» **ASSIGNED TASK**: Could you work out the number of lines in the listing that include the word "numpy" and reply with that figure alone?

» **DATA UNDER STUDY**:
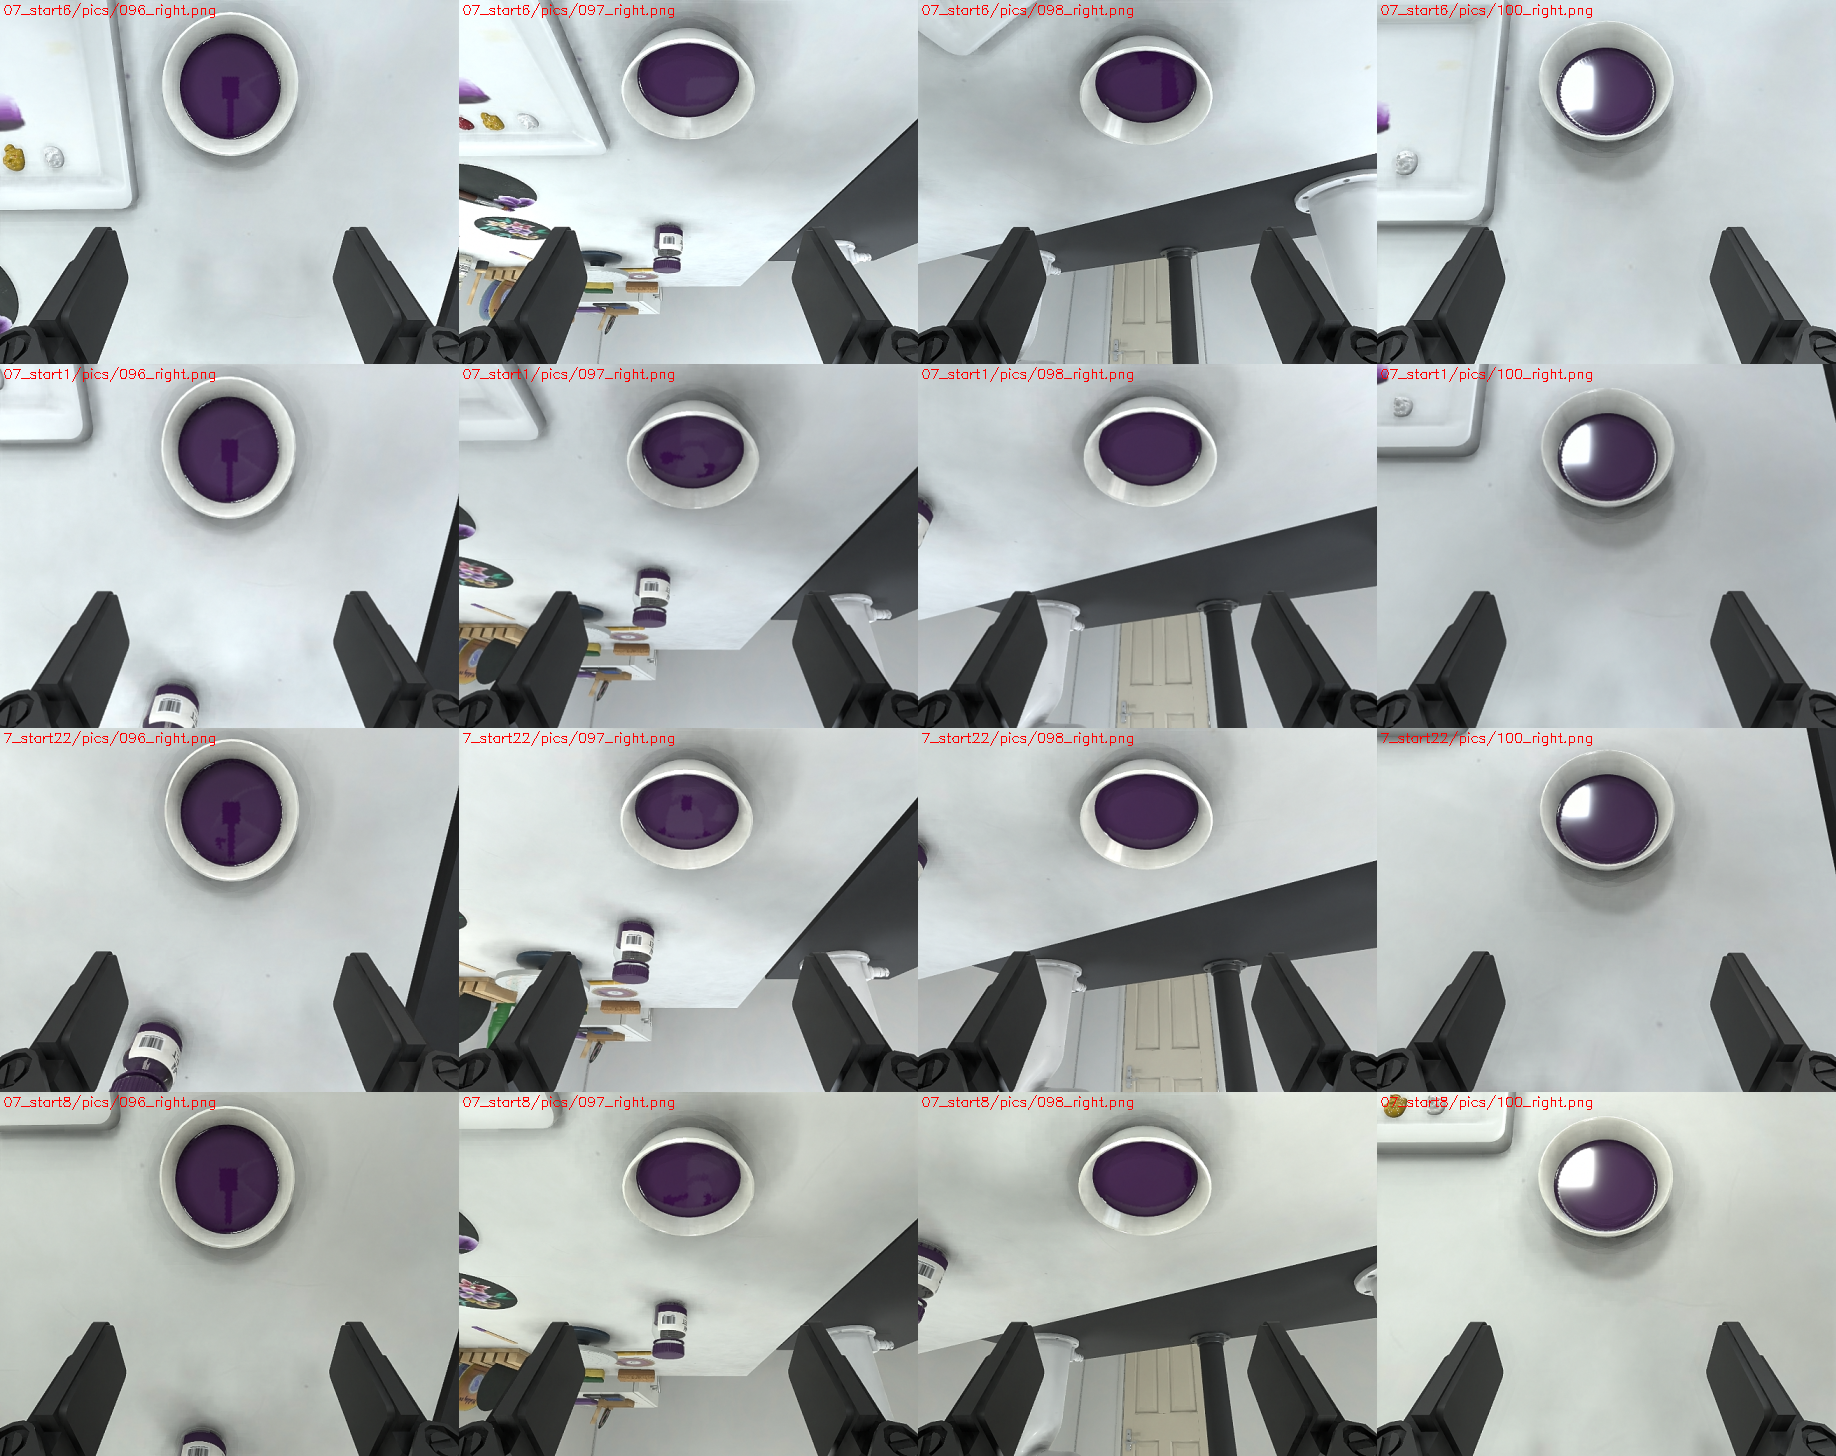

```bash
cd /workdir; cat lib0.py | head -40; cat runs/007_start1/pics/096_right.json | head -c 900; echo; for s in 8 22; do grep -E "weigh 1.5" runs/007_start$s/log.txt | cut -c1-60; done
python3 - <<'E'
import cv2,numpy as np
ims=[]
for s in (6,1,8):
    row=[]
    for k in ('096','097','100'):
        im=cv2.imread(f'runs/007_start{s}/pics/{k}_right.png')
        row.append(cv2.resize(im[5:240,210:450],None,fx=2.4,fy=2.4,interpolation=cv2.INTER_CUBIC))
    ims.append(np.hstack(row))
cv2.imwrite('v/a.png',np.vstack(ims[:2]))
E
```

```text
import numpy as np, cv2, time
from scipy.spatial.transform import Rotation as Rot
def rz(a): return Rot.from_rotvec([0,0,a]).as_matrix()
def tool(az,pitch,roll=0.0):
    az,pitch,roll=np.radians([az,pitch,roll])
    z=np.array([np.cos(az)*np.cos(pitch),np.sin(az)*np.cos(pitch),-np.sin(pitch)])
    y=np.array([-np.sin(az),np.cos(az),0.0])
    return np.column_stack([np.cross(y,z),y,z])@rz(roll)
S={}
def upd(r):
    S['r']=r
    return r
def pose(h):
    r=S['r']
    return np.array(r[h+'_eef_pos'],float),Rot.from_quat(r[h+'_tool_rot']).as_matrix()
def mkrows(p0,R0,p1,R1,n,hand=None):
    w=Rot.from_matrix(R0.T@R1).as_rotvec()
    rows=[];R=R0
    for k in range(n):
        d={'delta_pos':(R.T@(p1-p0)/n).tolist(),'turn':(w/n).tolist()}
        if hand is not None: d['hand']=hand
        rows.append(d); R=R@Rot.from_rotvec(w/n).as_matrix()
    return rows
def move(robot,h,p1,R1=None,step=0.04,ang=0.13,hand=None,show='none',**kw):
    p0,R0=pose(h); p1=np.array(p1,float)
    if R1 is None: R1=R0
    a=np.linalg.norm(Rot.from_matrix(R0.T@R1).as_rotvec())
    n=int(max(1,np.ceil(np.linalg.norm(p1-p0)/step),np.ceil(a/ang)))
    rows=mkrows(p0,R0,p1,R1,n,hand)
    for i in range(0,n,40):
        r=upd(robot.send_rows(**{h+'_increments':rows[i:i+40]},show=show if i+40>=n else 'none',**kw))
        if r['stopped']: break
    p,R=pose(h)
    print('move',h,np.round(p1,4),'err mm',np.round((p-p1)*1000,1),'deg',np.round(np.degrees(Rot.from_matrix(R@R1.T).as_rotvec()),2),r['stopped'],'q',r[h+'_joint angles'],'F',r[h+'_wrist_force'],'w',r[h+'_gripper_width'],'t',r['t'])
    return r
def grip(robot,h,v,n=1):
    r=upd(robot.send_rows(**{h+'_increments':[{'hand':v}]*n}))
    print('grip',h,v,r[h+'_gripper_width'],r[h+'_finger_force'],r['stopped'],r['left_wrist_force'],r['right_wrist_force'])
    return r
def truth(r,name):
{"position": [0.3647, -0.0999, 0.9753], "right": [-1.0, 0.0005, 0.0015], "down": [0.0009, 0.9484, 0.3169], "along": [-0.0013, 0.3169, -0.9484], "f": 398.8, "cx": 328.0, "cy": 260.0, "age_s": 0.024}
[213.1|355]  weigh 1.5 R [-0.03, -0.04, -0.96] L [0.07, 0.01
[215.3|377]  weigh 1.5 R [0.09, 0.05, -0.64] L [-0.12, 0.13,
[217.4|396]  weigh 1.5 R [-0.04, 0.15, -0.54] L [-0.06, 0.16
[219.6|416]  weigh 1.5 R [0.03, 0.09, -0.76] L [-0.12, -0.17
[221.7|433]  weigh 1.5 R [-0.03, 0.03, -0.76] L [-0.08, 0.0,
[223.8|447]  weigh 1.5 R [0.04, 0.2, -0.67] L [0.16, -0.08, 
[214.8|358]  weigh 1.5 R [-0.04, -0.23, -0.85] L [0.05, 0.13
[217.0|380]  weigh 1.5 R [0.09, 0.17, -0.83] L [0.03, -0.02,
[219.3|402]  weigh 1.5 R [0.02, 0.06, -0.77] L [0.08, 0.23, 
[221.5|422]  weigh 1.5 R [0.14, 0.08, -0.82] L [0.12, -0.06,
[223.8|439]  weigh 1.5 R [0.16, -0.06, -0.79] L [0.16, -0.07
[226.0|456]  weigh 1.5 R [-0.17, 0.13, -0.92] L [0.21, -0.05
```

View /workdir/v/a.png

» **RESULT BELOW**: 2